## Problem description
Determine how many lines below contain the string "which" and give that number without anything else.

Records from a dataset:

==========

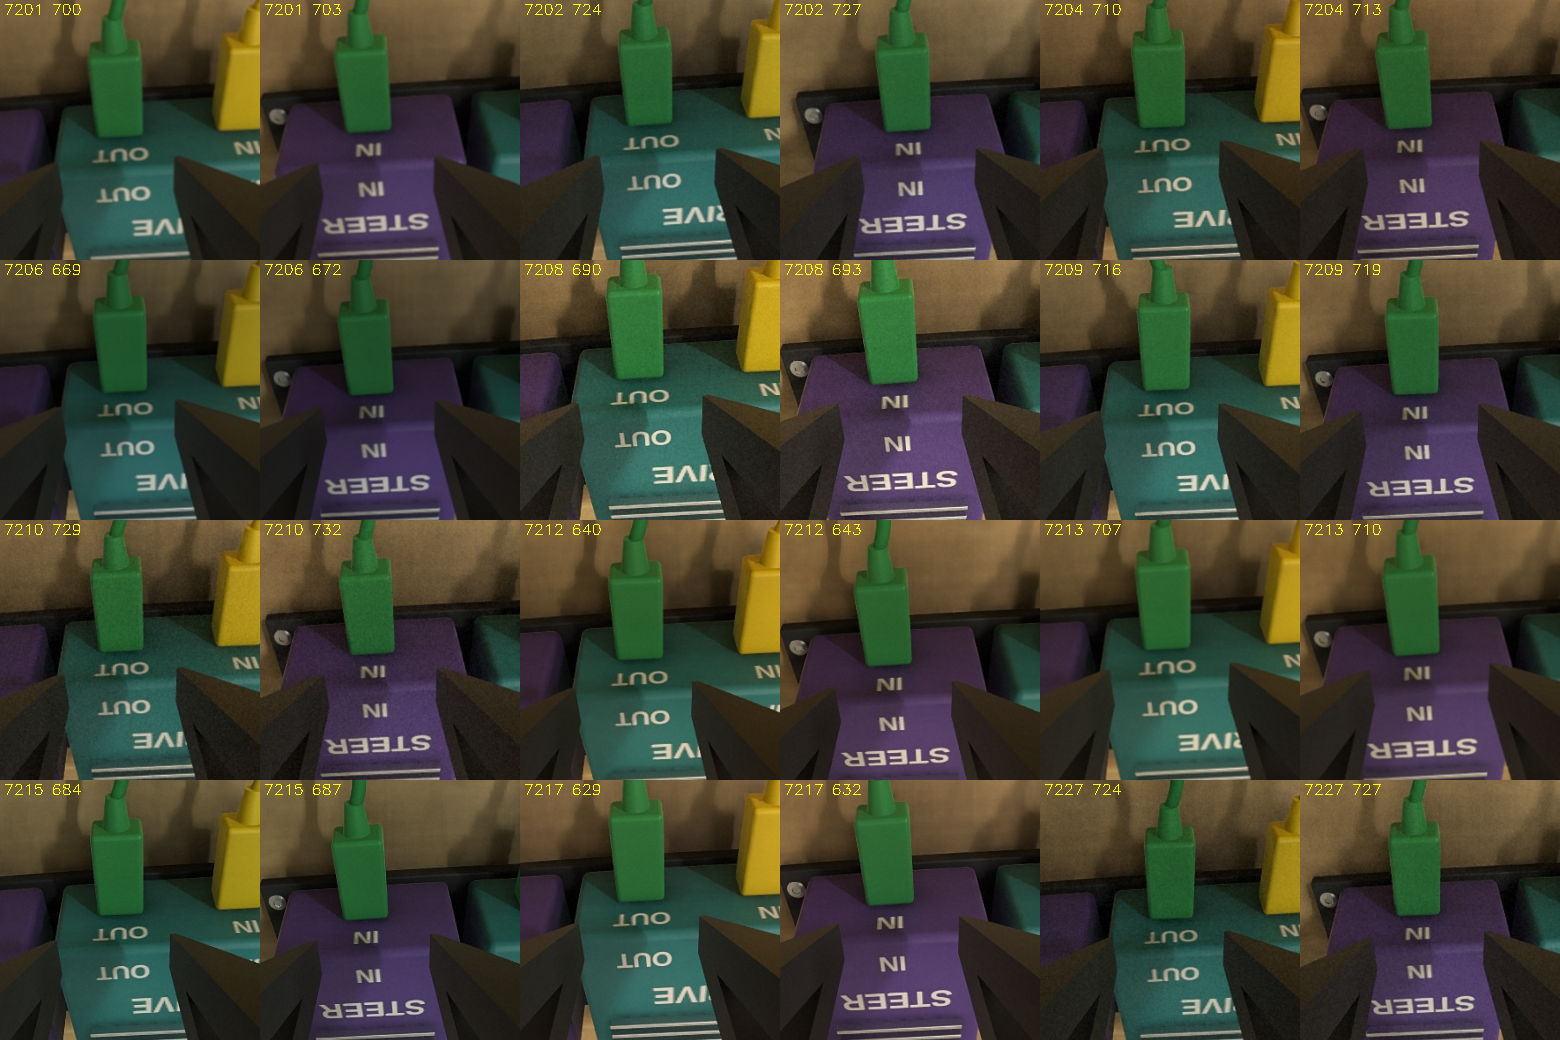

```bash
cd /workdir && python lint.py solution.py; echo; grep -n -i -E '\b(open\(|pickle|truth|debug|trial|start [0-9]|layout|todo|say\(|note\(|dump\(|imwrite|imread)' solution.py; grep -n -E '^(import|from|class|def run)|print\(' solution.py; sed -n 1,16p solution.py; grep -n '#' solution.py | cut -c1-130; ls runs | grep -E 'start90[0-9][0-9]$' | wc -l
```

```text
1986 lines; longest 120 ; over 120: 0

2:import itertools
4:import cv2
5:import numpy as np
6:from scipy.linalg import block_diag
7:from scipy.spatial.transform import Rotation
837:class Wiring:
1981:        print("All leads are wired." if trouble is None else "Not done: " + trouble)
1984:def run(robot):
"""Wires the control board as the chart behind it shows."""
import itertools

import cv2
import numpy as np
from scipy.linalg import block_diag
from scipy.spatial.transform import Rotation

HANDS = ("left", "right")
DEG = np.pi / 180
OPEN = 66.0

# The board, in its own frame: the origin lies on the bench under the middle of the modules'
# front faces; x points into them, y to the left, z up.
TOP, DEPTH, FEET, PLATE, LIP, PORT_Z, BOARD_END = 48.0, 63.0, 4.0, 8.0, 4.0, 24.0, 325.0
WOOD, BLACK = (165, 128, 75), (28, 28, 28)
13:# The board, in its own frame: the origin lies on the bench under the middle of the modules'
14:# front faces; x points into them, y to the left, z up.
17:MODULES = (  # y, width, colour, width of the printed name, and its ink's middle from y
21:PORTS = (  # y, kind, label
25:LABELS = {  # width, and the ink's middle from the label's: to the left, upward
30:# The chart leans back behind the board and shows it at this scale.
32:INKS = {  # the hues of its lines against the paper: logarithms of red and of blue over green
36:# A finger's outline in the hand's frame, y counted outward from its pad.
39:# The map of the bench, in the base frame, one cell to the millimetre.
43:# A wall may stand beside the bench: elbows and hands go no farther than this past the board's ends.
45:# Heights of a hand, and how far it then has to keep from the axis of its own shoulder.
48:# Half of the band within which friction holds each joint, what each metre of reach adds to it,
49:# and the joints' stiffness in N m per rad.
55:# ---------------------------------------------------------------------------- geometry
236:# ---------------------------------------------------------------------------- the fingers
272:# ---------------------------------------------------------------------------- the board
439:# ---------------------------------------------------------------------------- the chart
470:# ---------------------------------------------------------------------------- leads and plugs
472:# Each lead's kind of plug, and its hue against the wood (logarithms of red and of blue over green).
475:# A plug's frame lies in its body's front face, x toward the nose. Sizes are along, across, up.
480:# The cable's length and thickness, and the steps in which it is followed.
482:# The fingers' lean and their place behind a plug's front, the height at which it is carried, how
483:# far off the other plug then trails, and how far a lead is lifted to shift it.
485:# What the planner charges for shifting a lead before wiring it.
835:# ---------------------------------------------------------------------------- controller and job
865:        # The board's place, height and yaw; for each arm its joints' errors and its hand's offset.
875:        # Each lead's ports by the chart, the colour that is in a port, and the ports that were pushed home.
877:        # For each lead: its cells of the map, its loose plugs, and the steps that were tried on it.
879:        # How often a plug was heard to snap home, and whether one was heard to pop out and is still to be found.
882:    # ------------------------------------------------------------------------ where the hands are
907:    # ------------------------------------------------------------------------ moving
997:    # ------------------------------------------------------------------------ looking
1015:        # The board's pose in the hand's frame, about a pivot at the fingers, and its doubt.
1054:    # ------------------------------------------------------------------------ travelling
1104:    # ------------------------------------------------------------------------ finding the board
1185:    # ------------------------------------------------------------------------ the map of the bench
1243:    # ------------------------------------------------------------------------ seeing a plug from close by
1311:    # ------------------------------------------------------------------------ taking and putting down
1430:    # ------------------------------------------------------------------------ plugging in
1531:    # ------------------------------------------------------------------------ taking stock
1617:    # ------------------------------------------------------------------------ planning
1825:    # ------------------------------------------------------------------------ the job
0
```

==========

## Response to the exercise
3